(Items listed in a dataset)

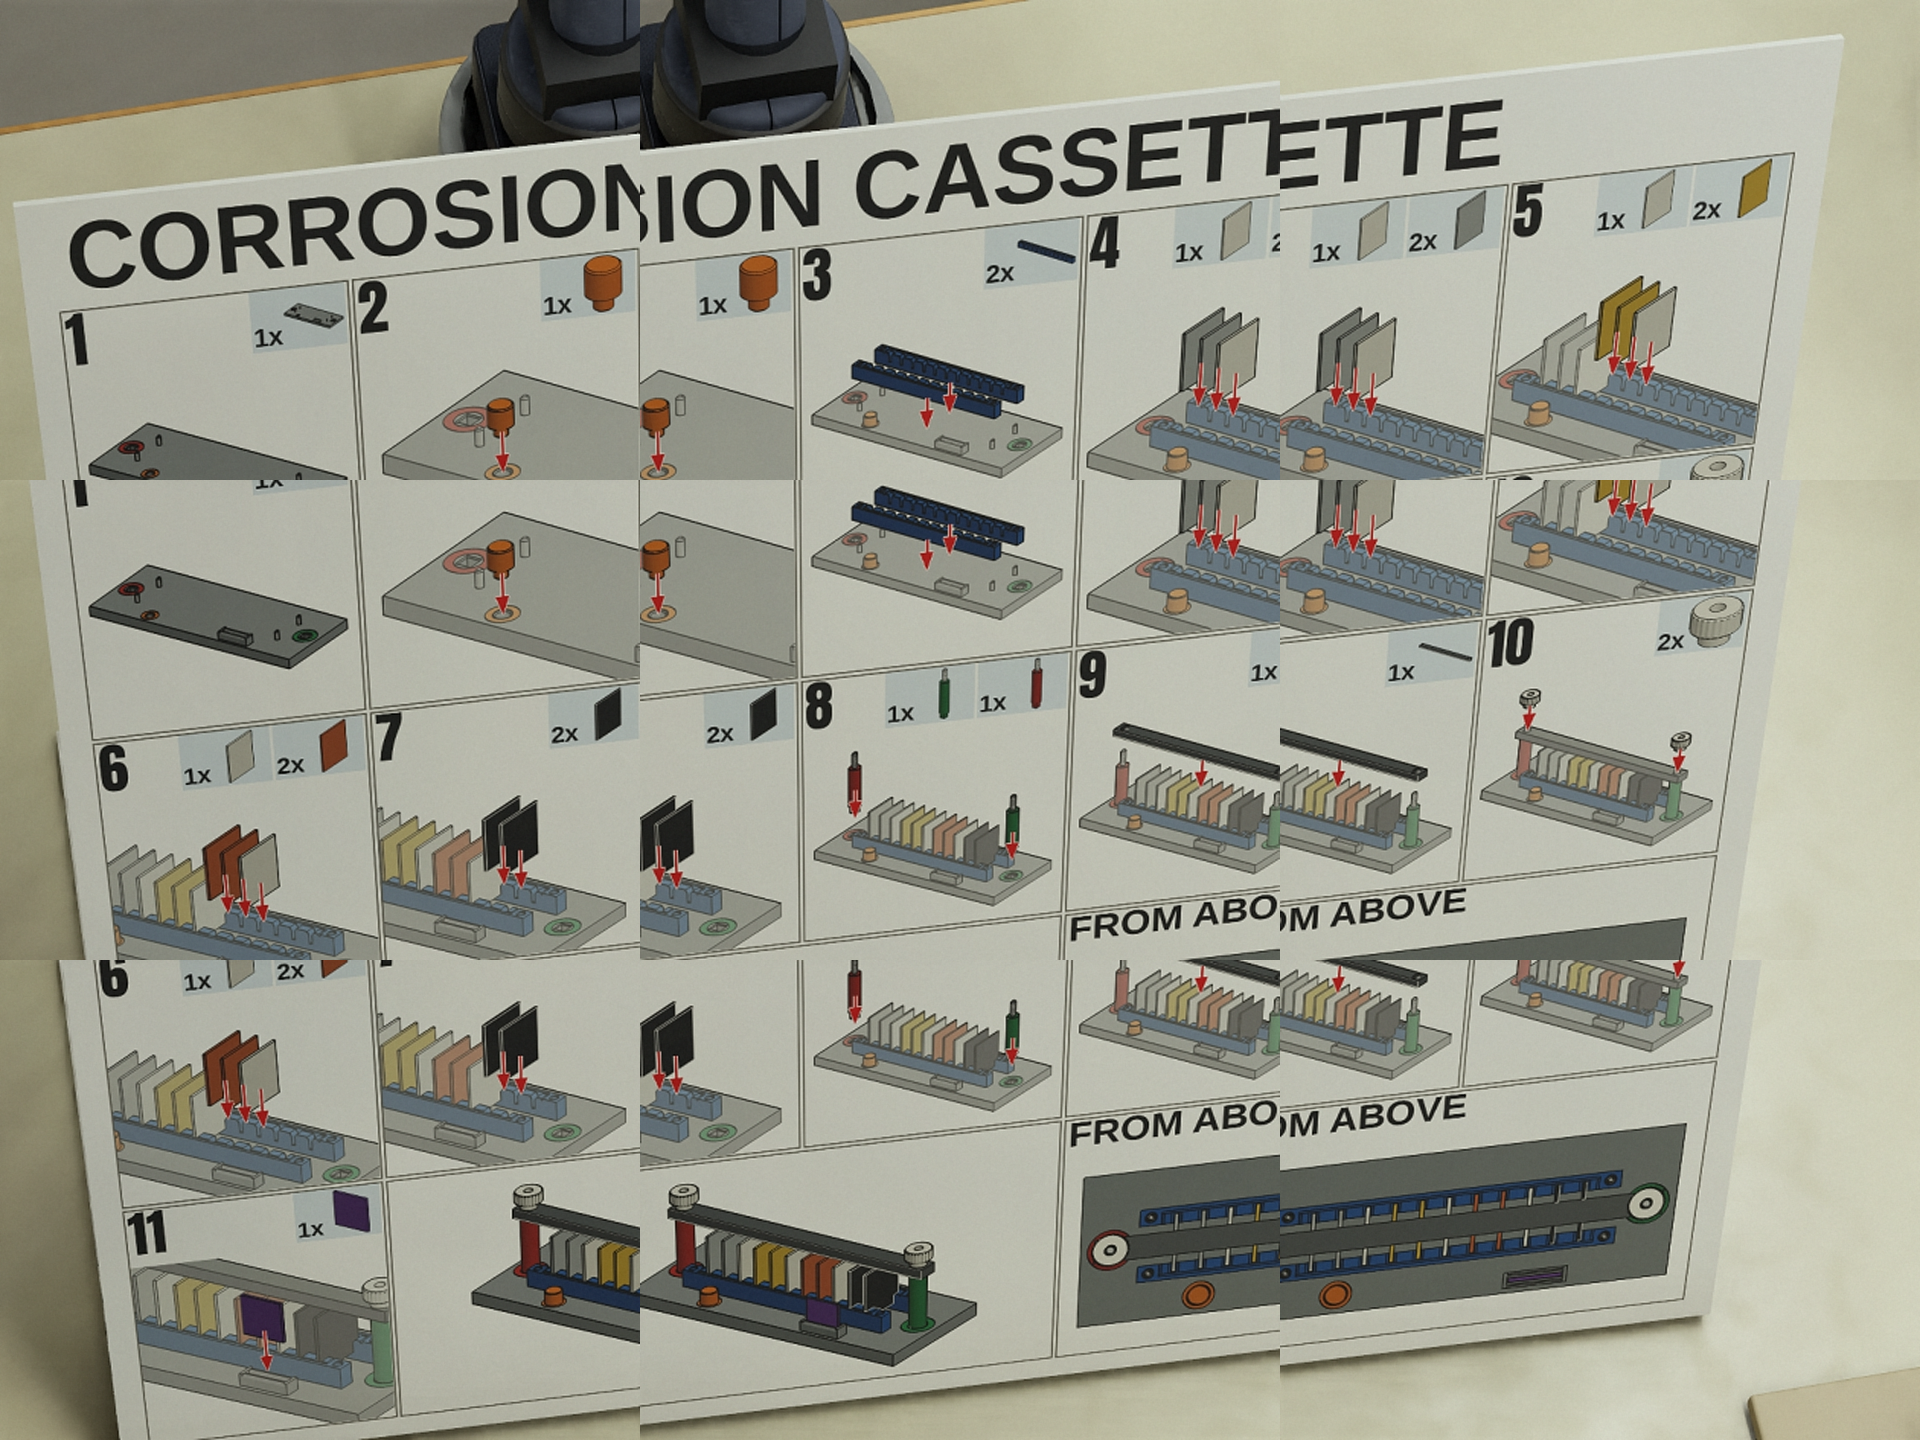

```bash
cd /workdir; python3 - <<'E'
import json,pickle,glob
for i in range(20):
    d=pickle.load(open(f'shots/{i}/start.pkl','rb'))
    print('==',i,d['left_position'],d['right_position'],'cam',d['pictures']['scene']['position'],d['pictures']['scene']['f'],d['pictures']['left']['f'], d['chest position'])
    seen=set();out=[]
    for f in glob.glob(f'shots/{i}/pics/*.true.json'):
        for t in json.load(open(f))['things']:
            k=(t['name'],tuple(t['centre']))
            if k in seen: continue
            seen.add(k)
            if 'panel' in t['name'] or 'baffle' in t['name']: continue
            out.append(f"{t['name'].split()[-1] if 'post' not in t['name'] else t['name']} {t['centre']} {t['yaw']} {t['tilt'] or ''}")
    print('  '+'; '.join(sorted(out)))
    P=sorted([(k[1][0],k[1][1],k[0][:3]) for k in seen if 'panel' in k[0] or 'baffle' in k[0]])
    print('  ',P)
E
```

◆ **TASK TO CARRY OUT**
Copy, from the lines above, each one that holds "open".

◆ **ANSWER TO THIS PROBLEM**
    d=pickle.load(open(f'shots/{i}/start.pkl','rb'))
        for t in json.load(open(f))['things']:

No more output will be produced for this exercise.